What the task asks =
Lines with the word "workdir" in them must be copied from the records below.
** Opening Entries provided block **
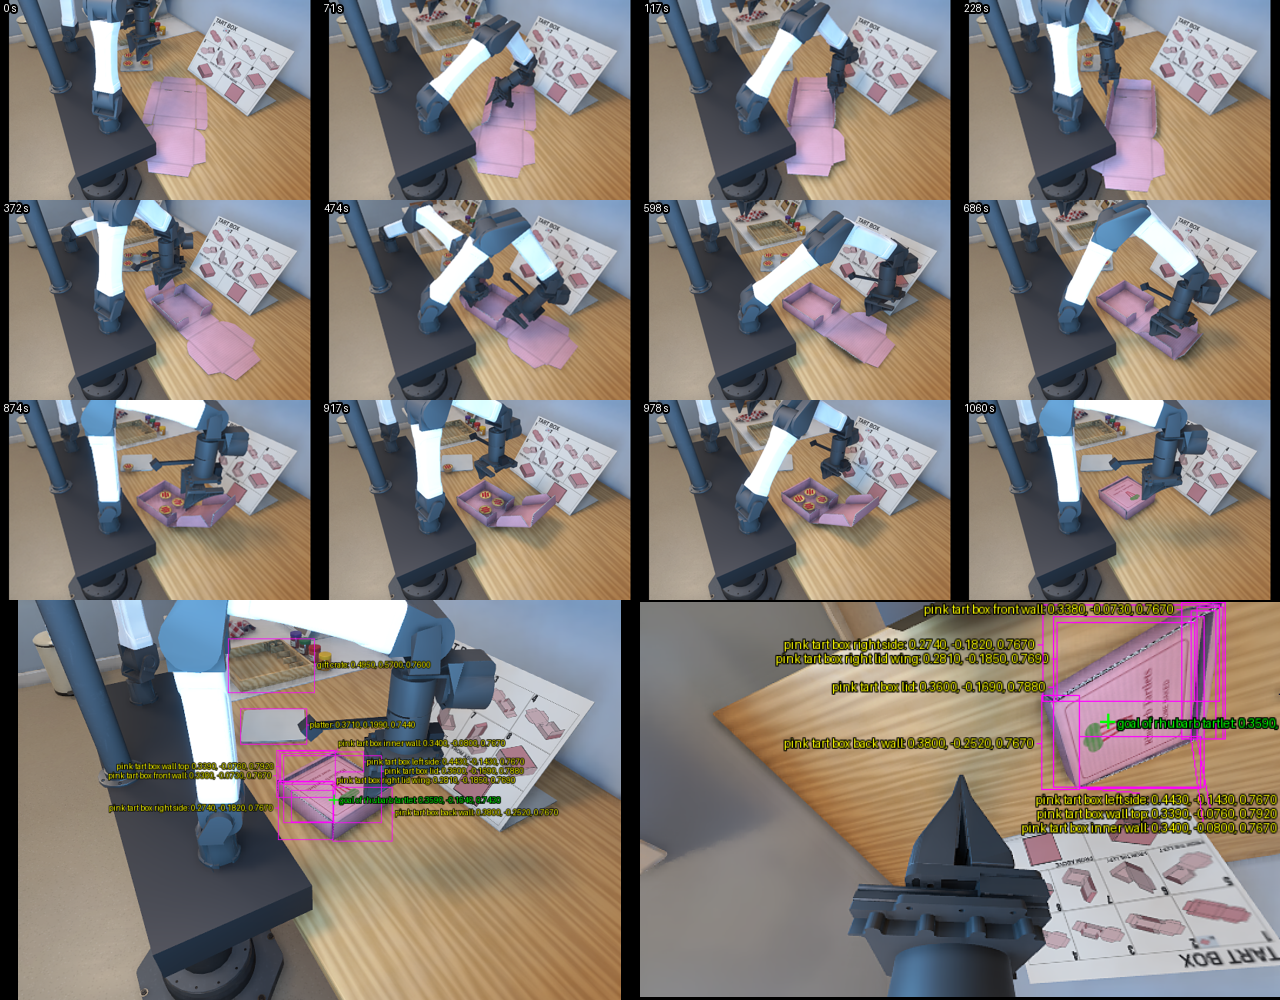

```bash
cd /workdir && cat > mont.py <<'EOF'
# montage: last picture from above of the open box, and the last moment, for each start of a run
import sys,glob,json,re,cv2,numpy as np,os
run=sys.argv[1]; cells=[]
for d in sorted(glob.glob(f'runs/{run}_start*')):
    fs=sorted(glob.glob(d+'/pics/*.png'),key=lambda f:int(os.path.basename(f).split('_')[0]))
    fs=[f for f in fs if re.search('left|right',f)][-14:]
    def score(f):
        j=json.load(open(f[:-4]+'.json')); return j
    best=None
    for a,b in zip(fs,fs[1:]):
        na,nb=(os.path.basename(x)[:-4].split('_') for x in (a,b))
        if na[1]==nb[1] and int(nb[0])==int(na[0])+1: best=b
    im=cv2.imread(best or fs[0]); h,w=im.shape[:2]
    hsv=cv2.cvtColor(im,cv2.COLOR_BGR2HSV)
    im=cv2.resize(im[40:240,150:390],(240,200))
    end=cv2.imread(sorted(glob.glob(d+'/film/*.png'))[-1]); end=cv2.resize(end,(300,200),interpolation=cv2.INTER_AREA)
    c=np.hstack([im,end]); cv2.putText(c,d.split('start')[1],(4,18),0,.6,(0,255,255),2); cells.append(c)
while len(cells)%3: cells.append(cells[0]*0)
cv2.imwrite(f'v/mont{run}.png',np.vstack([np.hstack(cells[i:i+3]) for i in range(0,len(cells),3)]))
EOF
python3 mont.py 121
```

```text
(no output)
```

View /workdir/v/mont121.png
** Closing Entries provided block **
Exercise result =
cd /workdir && cat > mont.py <<'EOF'
View /workdir/v/mont121.png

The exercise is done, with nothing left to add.